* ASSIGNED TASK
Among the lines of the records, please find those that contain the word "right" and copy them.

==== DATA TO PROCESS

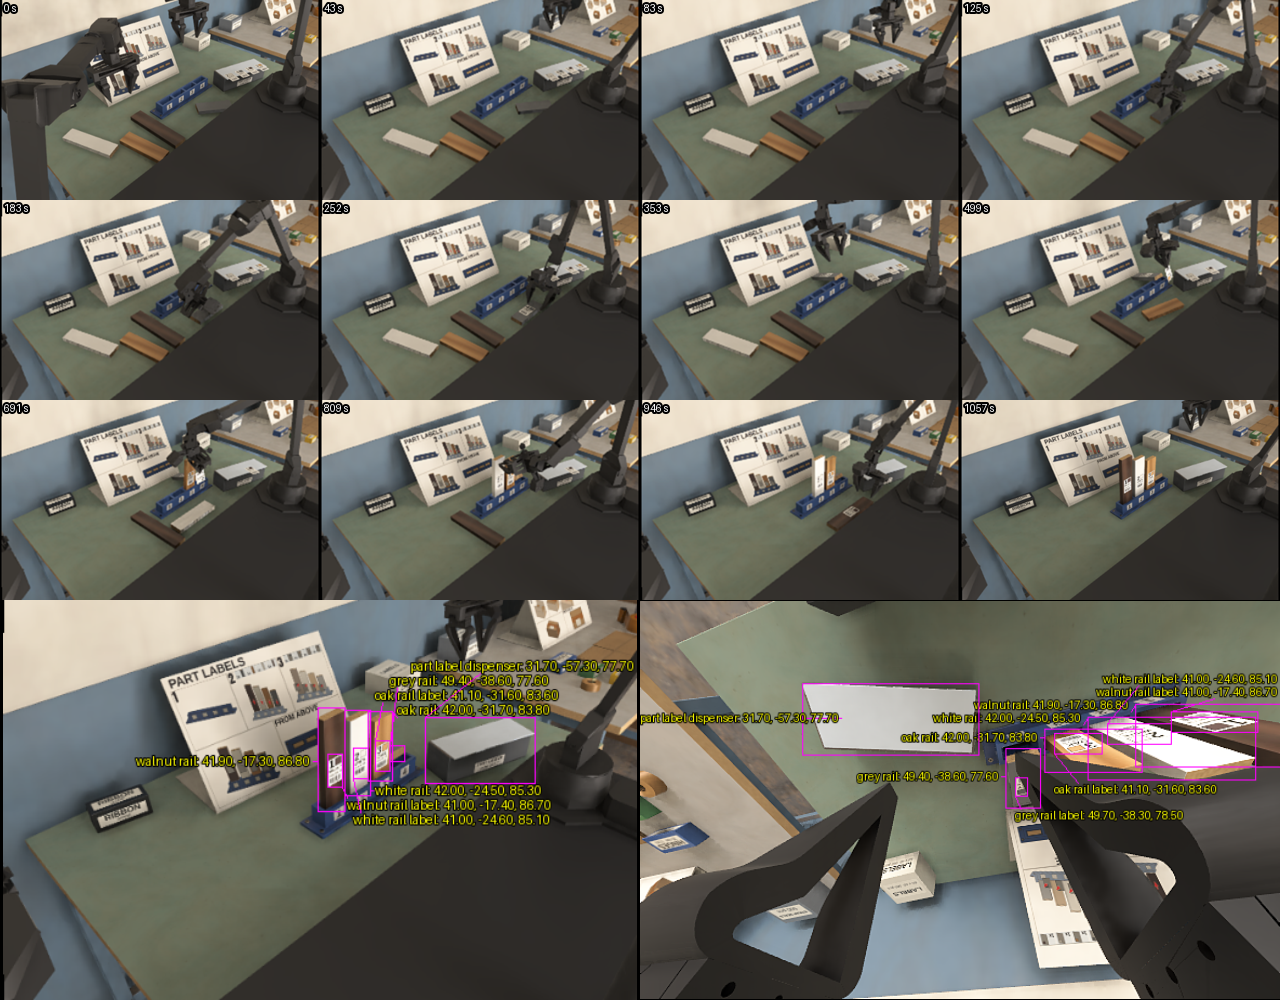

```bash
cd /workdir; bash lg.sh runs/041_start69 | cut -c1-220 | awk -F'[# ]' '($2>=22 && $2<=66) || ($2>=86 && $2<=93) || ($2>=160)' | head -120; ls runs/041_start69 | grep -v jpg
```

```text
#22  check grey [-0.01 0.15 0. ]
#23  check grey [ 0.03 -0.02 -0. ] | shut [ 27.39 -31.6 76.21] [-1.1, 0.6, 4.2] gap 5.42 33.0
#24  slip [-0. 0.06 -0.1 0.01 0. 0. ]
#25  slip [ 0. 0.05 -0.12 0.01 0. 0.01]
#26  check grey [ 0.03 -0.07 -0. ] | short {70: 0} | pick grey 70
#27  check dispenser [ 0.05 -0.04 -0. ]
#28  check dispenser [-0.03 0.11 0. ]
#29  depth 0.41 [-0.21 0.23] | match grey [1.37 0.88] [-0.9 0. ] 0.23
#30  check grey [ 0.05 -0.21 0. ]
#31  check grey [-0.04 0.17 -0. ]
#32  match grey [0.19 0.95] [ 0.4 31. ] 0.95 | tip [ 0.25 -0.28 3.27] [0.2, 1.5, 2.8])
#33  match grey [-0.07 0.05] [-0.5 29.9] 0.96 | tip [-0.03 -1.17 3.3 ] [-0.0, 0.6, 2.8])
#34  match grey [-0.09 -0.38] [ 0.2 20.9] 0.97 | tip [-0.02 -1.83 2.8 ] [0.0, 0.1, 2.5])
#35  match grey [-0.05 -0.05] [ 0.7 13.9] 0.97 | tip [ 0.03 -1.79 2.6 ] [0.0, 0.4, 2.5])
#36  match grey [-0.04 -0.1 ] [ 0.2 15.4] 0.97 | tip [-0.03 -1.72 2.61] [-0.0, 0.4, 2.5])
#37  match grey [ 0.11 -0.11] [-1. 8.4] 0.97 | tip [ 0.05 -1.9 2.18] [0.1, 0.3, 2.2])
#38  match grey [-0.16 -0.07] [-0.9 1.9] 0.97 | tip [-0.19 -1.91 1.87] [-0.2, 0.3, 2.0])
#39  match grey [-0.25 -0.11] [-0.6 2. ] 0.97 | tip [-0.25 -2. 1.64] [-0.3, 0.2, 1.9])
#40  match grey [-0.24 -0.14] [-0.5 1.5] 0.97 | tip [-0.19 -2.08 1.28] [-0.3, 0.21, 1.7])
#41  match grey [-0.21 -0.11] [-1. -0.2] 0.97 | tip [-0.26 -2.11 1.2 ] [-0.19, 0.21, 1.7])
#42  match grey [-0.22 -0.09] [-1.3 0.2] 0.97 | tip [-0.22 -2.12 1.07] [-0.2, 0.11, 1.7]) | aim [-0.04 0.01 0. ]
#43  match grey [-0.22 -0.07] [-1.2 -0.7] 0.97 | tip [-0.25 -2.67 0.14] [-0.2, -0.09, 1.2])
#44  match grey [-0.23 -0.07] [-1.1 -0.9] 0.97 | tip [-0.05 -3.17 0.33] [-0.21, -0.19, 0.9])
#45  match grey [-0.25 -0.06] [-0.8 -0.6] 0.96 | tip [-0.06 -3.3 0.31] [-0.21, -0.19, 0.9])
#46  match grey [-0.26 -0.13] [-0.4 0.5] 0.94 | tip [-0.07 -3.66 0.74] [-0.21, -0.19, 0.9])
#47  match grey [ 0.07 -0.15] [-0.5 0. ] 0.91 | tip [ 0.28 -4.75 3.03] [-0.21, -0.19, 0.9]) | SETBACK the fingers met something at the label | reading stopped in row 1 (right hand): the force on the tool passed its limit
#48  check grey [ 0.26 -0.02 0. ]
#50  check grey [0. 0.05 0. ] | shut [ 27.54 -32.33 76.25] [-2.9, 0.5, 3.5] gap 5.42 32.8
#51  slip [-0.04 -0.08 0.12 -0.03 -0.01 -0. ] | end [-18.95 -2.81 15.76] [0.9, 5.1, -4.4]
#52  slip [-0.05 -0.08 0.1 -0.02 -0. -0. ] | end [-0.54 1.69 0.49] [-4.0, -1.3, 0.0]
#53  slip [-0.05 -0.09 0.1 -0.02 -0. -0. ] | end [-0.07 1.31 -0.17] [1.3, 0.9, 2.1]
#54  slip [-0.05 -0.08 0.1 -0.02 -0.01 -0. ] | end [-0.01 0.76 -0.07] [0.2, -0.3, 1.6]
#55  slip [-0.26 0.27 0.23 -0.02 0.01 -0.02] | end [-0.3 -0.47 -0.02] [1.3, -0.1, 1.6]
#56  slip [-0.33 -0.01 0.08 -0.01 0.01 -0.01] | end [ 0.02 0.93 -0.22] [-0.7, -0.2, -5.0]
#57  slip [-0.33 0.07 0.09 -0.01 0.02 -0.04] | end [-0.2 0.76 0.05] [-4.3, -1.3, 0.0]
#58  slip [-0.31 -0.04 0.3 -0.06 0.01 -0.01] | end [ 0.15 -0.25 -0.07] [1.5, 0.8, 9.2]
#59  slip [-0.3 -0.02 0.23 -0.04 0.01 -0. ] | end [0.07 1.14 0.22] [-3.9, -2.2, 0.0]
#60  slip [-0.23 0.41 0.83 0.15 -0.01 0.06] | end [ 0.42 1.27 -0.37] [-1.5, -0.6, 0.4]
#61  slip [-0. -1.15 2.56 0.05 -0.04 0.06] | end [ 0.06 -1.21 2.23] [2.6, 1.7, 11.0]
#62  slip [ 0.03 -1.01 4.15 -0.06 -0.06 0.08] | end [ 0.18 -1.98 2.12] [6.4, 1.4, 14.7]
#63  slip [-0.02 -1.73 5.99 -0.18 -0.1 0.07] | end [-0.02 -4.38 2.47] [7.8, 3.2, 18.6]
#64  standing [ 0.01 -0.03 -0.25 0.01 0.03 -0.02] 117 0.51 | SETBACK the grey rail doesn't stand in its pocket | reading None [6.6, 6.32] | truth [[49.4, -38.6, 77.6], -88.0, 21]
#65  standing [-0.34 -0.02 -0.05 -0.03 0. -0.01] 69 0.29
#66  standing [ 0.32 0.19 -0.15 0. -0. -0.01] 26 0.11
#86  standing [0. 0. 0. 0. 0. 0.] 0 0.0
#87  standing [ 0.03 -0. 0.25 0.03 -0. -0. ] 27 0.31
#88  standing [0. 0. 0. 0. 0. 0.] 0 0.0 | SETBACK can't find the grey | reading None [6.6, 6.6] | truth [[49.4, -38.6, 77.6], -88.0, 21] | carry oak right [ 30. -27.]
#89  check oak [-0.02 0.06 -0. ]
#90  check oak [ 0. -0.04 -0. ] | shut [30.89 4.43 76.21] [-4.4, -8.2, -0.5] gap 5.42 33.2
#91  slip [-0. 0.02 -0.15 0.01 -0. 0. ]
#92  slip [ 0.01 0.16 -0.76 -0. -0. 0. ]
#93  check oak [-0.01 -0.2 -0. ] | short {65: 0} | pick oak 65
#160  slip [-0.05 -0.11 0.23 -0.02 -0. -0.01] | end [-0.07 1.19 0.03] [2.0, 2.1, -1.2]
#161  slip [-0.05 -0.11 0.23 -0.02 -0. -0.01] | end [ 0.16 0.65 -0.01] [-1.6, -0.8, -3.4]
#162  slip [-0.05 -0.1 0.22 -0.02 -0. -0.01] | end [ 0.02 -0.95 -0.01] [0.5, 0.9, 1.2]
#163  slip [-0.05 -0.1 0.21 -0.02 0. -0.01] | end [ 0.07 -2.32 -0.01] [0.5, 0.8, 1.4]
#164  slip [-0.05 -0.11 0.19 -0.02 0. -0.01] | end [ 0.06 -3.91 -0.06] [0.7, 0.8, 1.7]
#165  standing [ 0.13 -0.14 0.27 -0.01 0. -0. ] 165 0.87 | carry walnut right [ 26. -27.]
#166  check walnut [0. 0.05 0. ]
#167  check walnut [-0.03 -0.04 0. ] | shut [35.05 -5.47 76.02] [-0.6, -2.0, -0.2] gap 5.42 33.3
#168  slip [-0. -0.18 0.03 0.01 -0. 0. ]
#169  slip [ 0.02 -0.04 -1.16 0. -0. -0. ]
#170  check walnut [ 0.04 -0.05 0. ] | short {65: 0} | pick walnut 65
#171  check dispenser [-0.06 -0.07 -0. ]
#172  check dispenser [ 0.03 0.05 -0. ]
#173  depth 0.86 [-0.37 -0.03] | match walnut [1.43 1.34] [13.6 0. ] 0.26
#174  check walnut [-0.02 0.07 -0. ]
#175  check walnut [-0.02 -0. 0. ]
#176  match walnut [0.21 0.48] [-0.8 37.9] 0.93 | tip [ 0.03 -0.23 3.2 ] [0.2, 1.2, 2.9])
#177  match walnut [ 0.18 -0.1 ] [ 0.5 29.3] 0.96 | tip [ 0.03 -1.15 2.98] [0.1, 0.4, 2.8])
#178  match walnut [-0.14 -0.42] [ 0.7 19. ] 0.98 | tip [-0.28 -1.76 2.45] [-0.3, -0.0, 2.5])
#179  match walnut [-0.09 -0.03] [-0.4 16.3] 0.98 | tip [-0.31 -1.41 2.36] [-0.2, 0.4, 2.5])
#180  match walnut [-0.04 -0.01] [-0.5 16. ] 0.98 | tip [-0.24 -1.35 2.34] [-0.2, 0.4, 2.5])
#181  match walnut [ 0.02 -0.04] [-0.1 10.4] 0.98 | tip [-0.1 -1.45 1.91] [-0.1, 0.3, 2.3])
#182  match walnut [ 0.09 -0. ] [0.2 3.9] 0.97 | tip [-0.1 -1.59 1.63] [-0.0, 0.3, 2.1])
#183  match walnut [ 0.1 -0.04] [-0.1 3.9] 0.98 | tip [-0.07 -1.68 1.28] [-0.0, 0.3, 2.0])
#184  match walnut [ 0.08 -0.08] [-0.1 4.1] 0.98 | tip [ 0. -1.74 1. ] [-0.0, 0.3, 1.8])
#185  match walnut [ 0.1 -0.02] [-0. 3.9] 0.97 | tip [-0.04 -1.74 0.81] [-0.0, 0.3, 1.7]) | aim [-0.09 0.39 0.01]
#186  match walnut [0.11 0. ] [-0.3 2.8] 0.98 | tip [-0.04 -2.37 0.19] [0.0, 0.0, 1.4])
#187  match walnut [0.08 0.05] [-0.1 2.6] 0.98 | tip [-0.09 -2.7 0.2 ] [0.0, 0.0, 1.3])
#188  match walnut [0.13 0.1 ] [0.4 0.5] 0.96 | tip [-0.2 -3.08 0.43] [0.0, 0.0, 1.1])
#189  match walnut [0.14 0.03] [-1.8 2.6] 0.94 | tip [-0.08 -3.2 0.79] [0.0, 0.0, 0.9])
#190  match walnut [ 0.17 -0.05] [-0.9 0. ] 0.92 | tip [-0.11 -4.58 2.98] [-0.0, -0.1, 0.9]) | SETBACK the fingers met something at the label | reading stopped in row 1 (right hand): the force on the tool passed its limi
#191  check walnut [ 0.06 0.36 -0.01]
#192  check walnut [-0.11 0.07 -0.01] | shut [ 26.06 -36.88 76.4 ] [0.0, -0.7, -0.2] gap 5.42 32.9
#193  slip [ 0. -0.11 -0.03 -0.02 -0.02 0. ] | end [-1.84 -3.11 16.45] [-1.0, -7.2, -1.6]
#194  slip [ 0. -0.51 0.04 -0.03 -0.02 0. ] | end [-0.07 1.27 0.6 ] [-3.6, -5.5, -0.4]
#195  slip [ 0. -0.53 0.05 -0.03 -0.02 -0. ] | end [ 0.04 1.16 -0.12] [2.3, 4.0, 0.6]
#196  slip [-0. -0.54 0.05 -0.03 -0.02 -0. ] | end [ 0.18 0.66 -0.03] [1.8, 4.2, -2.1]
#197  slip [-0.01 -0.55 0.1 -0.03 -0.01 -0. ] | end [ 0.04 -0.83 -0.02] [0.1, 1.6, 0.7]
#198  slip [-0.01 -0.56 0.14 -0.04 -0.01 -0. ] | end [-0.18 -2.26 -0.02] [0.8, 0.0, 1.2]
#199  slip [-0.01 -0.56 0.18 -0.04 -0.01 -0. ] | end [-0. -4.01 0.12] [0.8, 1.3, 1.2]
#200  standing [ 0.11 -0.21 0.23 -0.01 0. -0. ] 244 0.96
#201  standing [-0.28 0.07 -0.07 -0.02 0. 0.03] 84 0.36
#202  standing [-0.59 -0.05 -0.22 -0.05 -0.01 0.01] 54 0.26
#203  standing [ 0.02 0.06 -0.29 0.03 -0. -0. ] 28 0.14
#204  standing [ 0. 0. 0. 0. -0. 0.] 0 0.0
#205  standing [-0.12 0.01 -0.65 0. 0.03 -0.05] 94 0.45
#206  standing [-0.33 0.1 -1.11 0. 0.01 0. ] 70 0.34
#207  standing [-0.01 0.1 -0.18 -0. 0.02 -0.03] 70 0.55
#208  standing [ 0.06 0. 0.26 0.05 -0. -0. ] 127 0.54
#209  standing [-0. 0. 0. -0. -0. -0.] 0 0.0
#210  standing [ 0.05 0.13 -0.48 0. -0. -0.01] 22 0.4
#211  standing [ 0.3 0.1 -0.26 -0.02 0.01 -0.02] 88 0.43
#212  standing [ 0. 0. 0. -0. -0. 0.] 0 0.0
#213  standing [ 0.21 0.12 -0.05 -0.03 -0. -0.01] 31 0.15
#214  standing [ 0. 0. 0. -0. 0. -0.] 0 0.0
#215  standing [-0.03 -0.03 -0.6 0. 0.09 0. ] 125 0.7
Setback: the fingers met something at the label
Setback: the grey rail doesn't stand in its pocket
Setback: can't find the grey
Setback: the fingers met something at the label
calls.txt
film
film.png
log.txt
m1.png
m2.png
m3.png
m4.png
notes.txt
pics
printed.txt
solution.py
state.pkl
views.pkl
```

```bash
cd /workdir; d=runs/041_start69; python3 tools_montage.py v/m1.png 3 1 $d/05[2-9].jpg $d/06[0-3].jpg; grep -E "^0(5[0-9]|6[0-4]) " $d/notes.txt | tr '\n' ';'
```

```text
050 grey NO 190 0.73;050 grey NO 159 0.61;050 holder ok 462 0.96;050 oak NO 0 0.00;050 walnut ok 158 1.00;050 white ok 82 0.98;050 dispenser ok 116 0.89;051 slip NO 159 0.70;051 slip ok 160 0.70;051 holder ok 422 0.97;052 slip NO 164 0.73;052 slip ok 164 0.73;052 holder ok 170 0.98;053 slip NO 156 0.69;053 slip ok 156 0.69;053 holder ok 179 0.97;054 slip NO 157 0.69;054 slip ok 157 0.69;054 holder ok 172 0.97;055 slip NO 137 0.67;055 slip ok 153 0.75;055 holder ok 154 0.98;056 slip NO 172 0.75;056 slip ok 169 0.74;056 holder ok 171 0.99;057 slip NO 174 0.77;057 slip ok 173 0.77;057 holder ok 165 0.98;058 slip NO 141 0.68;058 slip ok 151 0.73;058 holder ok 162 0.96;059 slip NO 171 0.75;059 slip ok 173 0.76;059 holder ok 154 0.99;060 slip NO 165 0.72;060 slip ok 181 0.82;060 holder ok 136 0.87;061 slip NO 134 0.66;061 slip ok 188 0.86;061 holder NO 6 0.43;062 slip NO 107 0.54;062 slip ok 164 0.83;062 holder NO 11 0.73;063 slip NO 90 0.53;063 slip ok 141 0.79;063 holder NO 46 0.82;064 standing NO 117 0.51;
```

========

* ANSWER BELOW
#47  match grey [ 0.07 -0.15] [-0.5 0. ] 0.91 | tip [ 0.28 -4.75 3.03] [-0.21, -0.19, 0.9]) | SETBACK the fingers met something at the label | reading stopped in row 1 (right hand): the force on the tool passed its limit
#88  standing [0. 0. 0. 0. 0. 0.] 0 0.0 | SETBACK can't find the grey | reading None [6.6, 6.6] | truth [[49.4, -38.6, 77.6], -88.0, 21] | carry oak right [ 30. -27.]
#165  standing [ 0.13 -0.14 0.27 -0.01 0. -0. ] 165 0.87 | carry walnut right [ 26. -27.]
#190  match walnut [ 0.17 -0.05] [-0.9 0. ] 0.92 | tip [-0.11 -4.58 2.98] [-0.0, -0.1, 0.9]) | SETBACK the fingers met something at the label | reading stopped in row 1 (right hand): the force on the tool passed its limi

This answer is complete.